Data de Publicação: 2011
Outros Autores: Dornelas, Marcelo C., Togni, Pakisa D., Fonseca, Tamara C., Salzano, Francisco M., Bonatto, Sandro L., Freitas, Loreta B.
Tipo de documento: Artigo
Idioma: eng
Título da fonte: LOCUS Repositório Institucional da UFV
Texto Completo: http://journals.plos.org/plosone/article?id=10.1371/journal.pone.0018212
http://www.locus.ufv.br/handle/123456789/12190
Resumo: One of the long-standing paradoxes in genomic evolution is the observation that much of the genome is composed of repetitive DNA which has been typically regarded as superfluous to the function of the genome in generating phenotypes. In this work, we used comparative phylogenetic approaches to investigate if the variations in genome sizes (GS) should be considered as adaptive or neutral processes by the comparison between GS and flower diameters (FD) of 50 Passiflora species, more specifically, within its two most species-rich subgenera, Passiflora and Decaloba.
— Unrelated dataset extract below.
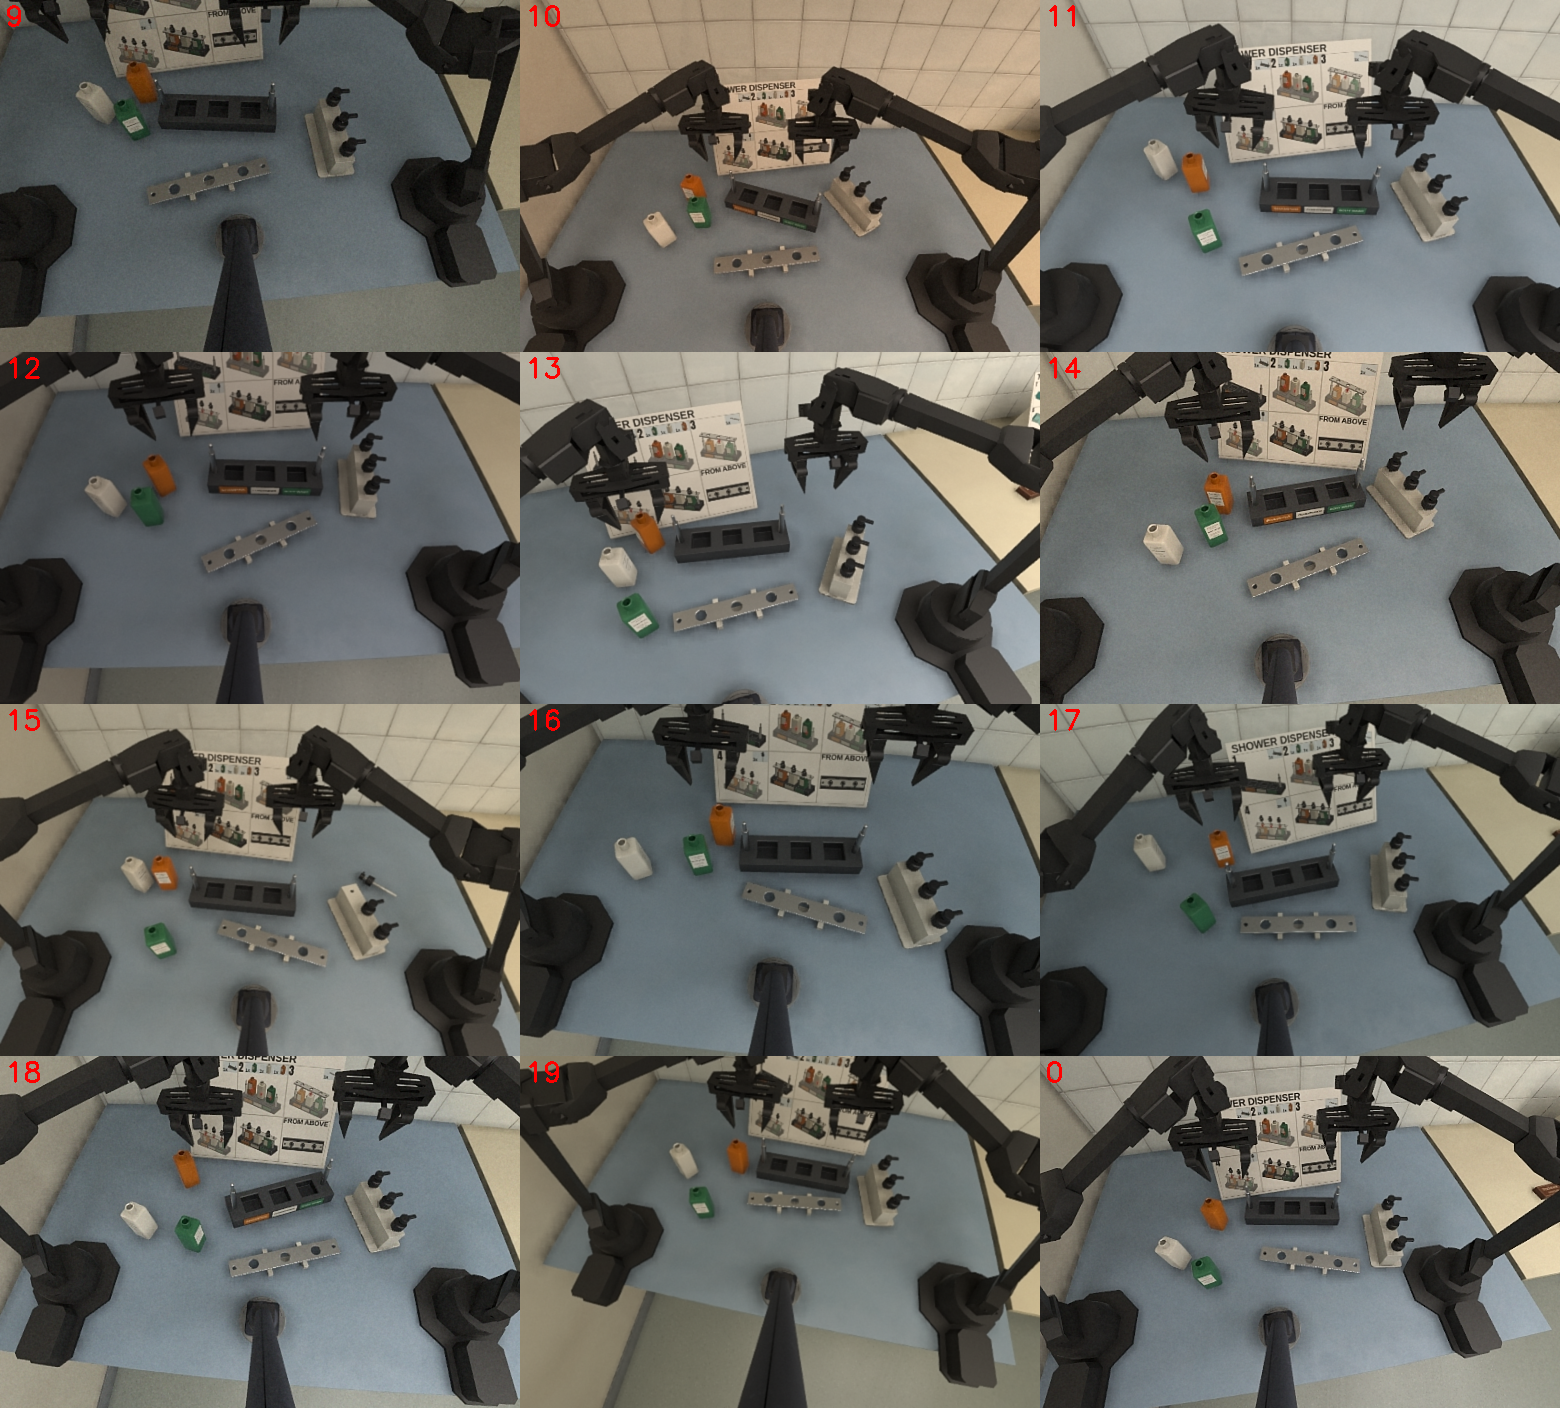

For this, we have constructed a phylogenetic tree of these species, estimated GS and FD of them, inferred the tempo and mode of evolution of these traits and their correlations, using both current and phylogenetically independent contrasted values. We found significant correlations among the traits, when considering the complete set of data or only the subgenus Passiflora, whereas no correlations were observed within Decaloba. Herein, we present convincing evidence of adaptive evolution of GS, as well as clues that this pattern is limited by a minimum genome size, which could reduce both the possibilities of changes in GS and the possibility of phenotypic responses to environment changes.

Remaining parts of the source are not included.